Bus companies and light rail systems in England will receive a further £256m bailout to keep them running during the coronavirus pandemic, with the government promising to maintain assistance as long as it takes for buses.
The rescue deal does not cover the capital, where Transport for London is negotiating its own bailout with ministers.
Bus services will receive up to £218.4m of public money over the next eight weeks, with a further sum of up to £27.3m weekly “until a time when the funding is no longer needed” the Department for Transport said. Trams can access up to £37.4m investment over 12 weeks, with funding to be reviewed at the end of the period.
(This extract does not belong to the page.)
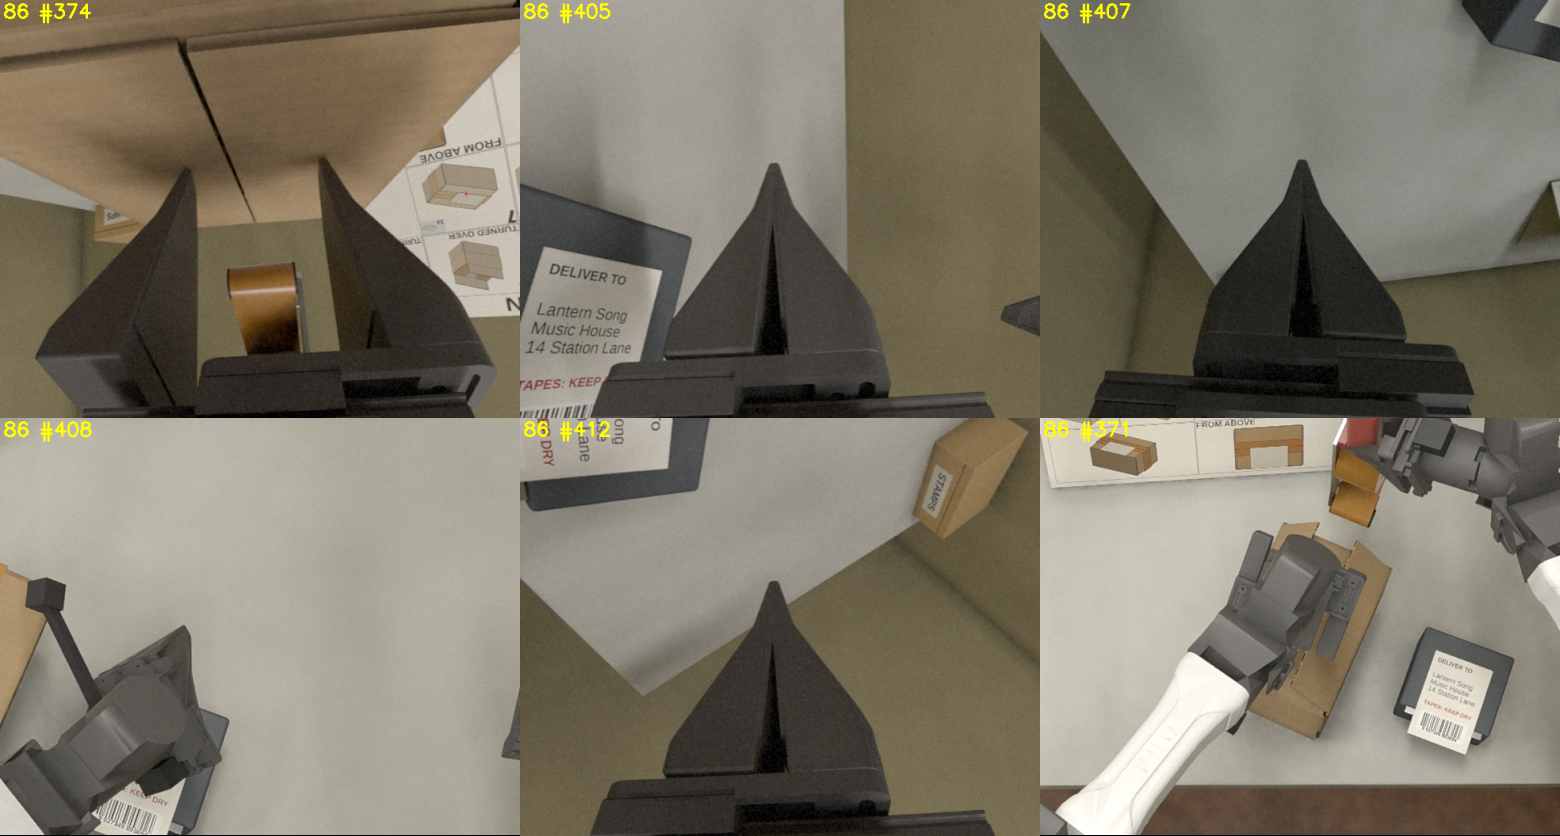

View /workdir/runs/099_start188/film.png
The funding comes on top of £477m in initial subsidies to bus and tram operations in England outside London.
The move reflects the views of transport executives and officials that it will be many months before passenger numbers recover to pre-pandemic levels.
Passengers are staying at home for fear or infection, hitting fare income, but the government is pushing operators to increase service levels to be able to accommodate more people with social-distancing rules in place.
The buses and five light rail systems — in Manchester, Tyne & Wear, Sheffield, Nottingham and the West Midlands — are running at more than 80 per cent of normal service levels.
Grant Shapps, transport secretary, said: “Buses are a vital lifeline — from getting to work, seeing the doctor or doing the shopping. Today’s extra funding will keep services running as we continue to recover from the impact of Covid-19.”
The money for buses will go directly to operators such as First Group and Arriva, whose share prices have fallen heavily during the pandemic.
“Government funding for bus operators has been a significant support for Arriva in recent months, enabling us to maintain our services in extremely challenging times, ensuring our customers (particularly key workers) have been able to get from A to B. So we welcome this announcement of additional funding from the DfT,” the company said.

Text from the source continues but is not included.